Já no século XIX, com o surgimento da burguesia, que erigiu novos modelos sociais, a menstruação tornou-se um tabu.
Quando as pessoas tinham pouco conhecimento sobre biologia e sobre o sistema reprodutor humano viam a menstruação como algo impuro, rotulando mulheres baseando-se em crenças religiosas. Crenças essas que colaboraram para que a menstruação fosse vista como vergonhosa causando repulsa ao sangue menstrual e fazendo com que as mulheres se esforçassem para esconder seu ciclo das vistas da população. Podemos dizer que ainda hoje carregamos alguns resquícios dessas crenças, herdamos esse bloqueio em relação à menstruação, concordam?

Em relação aos produtos que eram utilizados também houveram várias fases e mudanças.

Supõe-se que no Egito antigo as mulheres usavam panos que eram lavados e reutilizados ou tampões feitos de papiro ou palitos de madeira enrolados em fiapos. Já os romanos usavam absorventes internos feitos de lã.
Em algum momento do final do século 19, quando a preocupação com a higiene das mulheres tornou-se uma realidade, as pessoas começaram a descobrir que não era higiênico para as mulheres sangrarem constantemente suas roupas e então começaram a pensar em um mercado de “higiene” menstrual.

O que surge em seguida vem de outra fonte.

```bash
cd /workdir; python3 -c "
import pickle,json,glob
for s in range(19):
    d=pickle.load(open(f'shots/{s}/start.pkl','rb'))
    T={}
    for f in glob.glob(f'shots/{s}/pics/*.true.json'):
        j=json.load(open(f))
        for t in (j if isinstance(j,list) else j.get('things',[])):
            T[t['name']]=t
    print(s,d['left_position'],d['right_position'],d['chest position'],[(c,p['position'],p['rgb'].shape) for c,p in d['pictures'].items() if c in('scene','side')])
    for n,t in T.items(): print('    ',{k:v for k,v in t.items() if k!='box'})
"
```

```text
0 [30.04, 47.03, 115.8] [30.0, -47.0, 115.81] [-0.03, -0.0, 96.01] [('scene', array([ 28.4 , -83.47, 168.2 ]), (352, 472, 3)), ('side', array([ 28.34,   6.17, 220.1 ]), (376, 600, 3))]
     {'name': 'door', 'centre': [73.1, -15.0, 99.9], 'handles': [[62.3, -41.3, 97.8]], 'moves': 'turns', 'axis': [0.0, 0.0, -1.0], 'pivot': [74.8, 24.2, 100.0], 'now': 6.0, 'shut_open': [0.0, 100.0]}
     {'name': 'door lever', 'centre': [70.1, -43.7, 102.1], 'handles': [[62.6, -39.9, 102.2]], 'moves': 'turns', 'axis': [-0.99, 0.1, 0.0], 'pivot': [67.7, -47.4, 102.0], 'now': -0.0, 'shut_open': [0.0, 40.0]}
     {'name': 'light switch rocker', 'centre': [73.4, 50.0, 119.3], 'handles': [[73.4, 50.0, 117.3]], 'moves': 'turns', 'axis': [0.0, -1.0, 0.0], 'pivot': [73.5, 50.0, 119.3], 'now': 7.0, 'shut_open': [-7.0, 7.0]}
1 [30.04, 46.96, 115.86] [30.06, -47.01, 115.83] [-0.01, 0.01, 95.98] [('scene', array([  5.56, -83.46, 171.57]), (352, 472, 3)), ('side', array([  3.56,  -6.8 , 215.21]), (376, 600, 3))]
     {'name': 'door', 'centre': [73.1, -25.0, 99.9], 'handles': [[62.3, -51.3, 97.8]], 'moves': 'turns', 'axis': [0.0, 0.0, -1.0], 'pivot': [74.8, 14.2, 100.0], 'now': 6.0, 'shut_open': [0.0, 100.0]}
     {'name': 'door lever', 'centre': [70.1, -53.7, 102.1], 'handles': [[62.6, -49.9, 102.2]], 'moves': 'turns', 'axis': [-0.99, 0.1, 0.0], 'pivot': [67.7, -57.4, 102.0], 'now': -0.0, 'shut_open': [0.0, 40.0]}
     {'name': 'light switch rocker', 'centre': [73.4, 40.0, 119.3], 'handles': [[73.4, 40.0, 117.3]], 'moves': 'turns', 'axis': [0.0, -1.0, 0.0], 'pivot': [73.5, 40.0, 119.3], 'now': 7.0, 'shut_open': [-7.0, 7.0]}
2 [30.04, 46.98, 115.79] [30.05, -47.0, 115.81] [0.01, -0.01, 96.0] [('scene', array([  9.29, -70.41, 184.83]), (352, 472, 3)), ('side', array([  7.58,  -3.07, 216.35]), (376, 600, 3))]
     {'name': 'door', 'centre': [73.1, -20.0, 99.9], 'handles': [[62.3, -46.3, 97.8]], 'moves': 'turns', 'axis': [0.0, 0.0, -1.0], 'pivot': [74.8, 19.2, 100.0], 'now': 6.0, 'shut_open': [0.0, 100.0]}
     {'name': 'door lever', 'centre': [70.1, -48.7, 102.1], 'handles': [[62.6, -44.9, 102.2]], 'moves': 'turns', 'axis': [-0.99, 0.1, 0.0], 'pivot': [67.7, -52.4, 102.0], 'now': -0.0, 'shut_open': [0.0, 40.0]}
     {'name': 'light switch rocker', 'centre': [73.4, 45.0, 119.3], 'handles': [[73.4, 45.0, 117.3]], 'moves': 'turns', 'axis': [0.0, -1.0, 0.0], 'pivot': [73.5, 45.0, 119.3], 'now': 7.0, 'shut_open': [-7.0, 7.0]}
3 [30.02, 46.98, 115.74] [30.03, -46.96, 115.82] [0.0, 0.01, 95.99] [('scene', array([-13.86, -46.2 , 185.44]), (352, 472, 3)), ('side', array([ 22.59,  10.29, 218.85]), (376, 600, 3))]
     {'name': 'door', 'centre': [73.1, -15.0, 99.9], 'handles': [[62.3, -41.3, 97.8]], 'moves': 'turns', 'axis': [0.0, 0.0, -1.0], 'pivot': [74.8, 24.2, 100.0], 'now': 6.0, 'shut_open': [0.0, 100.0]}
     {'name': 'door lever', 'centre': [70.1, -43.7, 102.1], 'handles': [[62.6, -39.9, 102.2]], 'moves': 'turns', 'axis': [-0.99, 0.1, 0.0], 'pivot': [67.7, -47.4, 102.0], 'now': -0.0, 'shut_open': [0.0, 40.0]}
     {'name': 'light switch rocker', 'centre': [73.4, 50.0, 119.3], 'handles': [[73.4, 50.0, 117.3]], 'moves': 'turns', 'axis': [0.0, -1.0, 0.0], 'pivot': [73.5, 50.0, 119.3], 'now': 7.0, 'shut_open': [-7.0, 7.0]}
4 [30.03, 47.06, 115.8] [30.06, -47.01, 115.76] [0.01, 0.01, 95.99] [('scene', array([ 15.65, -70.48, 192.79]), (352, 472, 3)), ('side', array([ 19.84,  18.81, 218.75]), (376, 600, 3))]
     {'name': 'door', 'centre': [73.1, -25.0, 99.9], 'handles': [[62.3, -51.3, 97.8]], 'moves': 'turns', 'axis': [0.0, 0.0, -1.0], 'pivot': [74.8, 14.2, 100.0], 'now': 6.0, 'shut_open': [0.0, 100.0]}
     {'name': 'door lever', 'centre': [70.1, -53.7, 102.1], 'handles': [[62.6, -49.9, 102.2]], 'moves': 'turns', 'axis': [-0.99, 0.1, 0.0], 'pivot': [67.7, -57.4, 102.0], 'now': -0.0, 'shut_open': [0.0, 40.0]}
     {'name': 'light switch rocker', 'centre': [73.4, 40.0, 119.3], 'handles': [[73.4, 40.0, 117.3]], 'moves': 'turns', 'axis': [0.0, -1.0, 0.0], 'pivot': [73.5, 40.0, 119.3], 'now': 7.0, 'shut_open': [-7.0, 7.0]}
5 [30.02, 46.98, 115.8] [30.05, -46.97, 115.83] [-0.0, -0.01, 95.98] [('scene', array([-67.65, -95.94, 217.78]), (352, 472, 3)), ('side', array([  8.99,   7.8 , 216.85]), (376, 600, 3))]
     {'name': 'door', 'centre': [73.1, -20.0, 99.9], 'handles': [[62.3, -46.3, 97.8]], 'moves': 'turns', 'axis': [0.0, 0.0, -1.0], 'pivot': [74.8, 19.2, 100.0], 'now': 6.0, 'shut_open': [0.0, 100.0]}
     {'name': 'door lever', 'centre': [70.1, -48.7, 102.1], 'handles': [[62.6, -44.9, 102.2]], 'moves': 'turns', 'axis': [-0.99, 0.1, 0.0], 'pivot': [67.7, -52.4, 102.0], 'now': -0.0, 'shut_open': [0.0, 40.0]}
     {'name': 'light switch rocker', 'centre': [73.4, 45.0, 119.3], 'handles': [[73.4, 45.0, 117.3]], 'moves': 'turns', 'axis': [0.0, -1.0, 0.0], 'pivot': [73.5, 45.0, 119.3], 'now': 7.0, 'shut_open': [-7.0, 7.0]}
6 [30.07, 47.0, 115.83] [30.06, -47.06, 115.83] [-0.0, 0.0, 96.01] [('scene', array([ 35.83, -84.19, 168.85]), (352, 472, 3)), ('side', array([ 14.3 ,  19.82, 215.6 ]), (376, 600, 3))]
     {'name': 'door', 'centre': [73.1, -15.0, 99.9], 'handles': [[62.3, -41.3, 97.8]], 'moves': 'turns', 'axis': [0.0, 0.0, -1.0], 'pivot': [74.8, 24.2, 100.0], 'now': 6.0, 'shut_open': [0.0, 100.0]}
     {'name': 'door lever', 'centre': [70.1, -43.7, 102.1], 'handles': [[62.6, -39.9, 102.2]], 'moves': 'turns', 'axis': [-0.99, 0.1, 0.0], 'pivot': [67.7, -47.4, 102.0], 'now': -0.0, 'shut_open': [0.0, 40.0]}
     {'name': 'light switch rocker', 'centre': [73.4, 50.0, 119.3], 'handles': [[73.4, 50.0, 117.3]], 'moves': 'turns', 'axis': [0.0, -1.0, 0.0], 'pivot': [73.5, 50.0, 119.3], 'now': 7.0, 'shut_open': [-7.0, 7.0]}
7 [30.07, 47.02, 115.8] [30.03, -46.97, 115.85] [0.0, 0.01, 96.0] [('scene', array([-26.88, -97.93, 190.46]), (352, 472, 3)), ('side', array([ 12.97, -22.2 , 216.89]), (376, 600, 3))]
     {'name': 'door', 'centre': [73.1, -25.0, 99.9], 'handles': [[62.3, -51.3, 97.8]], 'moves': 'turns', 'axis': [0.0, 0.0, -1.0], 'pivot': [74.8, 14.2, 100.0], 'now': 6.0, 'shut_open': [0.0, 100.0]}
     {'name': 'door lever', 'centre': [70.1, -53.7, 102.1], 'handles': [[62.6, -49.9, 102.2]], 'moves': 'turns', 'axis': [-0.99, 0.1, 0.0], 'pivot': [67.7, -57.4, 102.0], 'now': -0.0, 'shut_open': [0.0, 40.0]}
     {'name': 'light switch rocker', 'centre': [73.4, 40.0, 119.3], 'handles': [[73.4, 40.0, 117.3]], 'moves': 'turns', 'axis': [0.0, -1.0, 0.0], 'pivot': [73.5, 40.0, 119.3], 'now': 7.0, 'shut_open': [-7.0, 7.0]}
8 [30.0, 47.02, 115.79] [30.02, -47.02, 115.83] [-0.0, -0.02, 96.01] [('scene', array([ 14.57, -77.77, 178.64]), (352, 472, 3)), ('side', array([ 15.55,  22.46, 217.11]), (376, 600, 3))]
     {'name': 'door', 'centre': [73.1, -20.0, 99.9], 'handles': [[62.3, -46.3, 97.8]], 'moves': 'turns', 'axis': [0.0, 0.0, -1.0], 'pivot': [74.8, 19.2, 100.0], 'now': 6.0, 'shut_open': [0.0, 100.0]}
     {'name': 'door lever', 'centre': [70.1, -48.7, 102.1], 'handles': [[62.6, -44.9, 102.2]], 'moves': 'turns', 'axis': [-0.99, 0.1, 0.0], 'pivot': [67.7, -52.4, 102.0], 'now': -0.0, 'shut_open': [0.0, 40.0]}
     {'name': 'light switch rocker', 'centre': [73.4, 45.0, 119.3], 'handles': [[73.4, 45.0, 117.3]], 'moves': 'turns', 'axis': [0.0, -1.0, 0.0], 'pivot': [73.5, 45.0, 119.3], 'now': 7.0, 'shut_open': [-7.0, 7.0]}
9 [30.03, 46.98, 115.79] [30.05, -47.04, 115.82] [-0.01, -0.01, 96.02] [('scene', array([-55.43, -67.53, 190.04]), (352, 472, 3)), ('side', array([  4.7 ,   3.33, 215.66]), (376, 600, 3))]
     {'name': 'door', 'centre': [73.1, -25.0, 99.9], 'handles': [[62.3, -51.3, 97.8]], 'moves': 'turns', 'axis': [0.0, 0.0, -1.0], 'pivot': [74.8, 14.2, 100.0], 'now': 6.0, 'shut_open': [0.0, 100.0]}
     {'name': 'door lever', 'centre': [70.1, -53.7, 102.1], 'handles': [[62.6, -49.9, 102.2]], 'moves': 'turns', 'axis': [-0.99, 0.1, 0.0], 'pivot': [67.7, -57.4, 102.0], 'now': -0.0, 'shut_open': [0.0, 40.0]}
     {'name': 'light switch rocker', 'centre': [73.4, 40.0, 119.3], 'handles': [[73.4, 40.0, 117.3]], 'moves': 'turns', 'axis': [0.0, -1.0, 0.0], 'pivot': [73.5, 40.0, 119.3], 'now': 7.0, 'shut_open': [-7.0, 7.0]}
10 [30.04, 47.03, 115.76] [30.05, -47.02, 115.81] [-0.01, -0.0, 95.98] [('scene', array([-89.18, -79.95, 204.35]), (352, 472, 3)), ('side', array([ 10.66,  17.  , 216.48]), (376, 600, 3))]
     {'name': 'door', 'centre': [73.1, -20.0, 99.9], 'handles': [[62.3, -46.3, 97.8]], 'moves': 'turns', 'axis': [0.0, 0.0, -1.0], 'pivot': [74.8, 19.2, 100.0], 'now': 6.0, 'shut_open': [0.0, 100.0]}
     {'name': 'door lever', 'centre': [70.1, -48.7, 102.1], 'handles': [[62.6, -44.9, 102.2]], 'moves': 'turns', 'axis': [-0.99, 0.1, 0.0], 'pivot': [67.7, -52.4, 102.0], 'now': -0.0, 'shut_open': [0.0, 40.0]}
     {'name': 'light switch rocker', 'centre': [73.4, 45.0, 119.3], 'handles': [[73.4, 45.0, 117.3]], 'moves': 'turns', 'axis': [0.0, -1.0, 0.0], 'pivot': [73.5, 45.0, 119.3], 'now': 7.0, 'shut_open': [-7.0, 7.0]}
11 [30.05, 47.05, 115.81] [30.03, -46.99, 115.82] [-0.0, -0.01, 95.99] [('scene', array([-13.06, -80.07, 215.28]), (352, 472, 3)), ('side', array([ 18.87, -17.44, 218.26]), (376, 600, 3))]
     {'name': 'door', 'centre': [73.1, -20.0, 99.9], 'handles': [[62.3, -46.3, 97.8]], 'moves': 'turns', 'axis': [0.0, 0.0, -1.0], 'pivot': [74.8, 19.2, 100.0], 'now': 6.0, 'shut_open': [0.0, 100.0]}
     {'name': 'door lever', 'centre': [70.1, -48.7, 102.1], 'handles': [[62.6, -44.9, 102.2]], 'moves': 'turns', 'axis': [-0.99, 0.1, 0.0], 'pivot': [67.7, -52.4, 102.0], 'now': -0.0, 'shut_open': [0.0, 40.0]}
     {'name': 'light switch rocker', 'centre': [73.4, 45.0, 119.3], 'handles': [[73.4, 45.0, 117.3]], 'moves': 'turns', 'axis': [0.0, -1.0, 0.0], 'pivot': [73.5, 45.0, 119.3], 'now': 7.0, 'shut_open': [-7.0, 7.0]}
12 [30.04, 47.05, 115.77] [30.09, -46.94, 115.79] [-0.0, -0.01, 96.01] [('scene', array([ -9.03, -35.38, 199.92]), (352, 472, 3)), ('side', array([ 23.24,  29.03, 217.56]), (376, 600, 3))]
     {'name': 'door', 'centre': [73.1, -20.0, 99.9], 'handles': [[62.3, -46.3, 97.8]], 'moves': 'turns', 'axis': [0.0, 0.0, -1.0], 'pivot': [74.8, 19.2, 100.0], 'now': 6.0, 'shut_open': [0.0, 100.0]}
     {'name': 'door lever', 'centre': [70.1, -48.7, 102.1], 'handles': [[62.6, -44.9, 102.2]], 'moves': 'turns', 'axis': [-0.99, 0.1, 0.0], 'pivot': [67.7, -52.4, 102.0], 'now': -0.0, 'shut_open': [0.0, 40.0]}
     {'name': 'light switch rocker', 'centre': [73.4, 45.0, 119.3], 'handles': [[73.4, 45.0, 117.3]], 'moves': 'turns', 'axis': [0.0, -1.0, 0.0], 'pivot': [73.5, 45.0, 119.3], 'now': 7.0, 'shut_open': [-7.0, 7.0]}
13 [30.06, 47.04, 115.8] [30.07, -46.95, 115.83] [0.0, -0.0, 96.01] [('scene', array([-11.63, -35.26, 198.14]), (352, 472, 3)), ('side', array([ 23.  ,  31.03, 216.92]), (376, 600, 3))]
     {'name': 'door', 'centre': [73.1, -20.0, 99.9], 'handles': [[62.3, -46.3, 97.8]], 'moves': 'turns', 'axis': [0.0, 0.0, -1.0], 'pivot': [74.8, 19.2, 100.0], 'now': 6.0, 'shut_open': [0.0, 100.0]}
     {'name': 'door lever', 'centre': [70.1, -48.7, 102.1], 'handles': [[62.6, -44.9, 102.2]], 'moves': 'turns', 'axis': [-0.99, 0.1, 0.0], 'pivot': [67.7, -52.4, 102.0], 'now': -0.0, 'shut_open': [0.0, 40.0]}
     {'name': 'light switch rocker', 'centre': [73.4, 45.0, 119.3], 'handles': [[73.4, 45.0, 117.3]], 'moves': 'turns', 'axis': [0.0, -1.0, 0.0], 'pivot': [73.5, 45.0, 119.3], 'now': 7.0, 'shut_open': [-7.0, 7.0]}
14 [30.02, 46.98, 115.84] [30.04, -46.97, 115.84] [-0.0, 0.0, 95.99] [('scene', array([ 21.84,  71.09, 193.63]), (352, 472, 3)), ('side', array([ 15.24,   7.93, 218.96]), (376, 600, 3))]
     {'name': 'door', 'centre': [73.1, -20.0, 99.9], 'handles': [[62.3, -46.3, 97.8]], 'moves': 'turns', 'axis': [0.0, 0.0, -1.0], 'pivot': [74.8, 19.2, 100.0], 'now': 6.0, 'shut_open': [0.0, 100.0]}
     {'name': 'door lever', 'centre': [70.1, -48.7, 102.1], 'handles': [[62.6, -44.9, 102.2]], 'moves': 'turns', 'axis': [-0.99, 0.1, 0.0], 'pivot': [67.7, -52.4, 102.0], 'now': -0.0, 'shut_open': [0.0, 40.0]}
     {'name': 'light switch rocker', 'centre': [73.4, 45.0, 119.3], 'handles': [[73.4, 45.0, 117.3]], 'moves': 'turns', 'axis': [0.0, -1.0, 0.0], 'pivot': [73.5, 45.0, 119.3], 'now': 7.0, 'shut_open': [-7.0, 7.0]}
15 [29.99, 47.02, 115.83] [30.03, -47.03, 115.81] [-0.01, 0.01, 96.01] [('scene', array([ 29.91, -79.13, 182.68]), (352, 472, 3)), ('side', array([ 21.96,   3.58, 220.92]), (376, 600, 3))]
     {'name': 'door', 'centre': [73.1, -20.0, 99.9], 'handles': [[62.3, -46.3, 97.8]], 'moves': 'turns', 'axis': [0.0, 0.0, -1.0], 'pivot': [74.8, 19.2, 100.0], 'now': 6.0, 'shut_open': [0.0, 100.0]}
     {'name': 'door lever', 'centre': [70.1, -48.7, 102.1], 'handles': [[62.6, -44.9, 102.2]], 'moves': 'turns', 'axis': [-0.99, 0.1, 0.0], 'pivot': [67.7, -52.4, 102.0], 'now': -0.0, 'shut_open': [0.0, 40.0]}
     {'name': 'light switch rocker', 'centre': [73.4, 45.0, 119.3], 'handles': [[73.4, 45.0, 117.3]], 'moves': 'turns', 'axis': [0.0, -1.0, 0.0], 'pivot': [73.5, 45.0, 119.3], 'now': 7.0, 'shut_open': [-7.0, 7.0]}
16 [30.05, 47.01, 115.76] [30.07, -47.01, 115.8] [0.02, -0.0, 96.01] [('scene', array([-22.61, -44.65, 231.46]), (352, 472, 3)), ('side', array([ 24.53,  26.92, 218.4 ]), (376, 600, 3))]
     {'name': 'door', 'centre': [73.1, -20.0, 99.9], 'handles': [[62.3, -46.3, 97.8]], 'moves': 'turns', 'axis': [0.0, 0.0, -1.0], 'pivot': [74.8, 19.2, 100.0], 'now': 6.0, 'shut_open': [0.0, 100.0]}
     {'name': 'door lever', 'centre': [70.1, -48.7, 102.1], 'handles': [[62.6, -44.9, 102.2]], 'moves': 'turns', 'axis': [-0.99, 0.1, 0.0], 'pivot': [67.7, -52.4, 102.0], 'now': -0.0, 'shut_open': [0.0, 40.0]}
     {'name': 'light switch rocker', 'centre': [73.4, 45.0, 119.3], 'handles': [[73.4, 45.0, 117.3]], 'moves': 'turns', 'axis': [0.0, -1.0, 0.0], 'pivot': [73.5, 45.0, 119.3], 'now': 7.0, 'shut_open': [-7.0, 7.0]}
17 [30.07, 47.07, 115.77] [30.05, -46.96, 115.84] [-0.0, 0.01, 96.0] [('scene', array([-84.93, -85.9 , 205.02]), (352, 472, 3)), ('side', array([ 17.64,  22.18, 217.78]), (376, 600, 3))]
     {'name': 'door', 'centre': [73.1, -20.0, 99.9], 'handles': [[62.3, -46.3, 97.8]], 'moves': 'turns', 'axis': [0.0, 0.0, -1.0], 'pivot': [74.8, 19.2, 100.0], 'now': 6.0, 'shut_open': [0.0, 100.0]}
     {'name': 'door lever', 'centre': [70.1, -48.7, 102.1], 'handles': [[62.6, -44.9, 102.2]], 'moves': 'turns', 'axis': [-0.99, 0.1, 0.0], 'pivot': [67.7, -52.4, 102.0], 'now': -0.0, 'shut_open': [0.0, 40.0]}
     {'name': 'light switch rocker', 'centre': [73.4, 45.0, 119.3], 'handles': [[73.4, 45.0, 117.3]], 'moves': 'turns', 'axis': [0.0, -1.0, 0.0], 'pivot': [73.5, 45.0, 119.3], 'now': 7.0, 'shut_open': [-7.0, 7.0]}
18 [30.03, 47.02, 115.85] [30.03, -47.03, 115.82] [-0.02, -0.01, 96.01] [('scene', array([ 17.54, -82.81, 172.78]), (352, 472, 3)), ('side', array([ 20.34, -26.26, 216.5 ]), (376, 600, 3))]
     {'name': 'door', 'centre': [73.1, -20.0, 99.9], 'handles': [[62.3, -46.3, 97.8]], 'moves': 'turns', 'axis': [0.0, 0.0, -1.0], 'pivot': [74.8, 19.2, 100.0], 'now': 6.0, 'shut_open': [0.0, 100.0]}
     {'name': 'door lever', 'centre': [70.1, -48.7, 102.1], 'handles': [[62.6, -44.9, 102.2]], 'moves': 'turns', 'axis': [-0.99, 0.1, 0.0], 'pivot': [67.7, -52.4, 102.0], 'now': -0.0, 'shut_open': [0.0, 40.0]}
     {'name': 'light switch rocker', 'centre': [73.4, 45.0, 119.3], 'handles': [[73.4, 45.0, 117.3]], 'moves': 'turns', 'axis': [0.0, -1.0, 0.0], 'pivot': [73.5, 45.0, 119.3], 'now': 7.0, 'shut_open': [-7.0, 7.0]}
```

Foi quando entre 1854 e 1915, vinte patentes foram apresentadas para produtos menstruais. Inclusive com os primeiros copos menstruais que eram geralmente feitos de, pasmem, alumínio ou borracha dura. Calças de borracha e toalhas de Lister (um precursor dos absorventes largos) também surgiram.

Outros produtos começaram a ser comercializados em 1890 como por exemplo o “Cinto Elástico Doily para Senhoras” (um cinto de seda e elástico ao qual você conectaria uma almofada) e “Almofada Antiséptica e Absorvente”. Em 1956, Leona Chalmers atualizou o copo menstrual, utilizando materiais mais macios. Em 1970 à medida que os movimentos feministas e ambientalistas cresciam, as opções de copos menstruais reutilizáveis, esponjas menstruais e opções biodegradáveis se tornaram mais populares. Já em 1972 foram lançados os primeiros absorventes sem cinto que já variavam de acordo com a intensidade do fluxo. Em 1980 os absorventes com abas chegam ao mercado.

Atualmente temos muitas opções para lidar com a menstruação. Por aqui sempre preferimos as opções menos prejudiciais ao meio ambiente e à nossa saúde como as calcinhas menstruais. A preocupação com o impacto ambiental causado pelos produtos descartáveis nos faz buscar por métodos orgânicos reutilizáveis que antigamente eram comuns e que hoje, com novas tecnologias são boas opções à saúde feminina.

No entanto, os absorventes reutilizáveis ainda demandam uma atitude diferente de aceitação em relação ao sangue menstrual o que se relaciona com o empoderamento femino e entendimento do funcionamento natural do nosso corpo. Isso é algo que ainda precisa ser debatido, pois o estigma em torno da menstruação ainda está presente na sociedade. Um pequeno passo para mudar este cenário é conversarmos mais abertamente sobre isso com nossos familiares, nossos amigos, no trabalho, etc. Devemos deixar de lado os eufemismos que reforçam que a menstruação é uma vergonha que deve ser escondida e passar a reconhecer que ela é uma função natural do nosso corpo.

Se você quer experimentar novas opções para o seu ciclo que te trarão conforto e segurança sem prejudicar o meio ambiente, te convidamos a conhecer a Calcinha Absorvente Reutilizável Beegreen que além de sustentável, cuida da saúde íntima.

Desde o equilíbrio do pH, microflora, temperatura íntima, conforto menstrual e segurança clínica, todos detalhes foram pensados considerando saúde e conforto. E tem mais! As propriedades antibacterianas dos tecidos de alta tecnologia utilizados evitam o odor! Mais saúde e conforto para o seu ciclo com forro 100% algodão.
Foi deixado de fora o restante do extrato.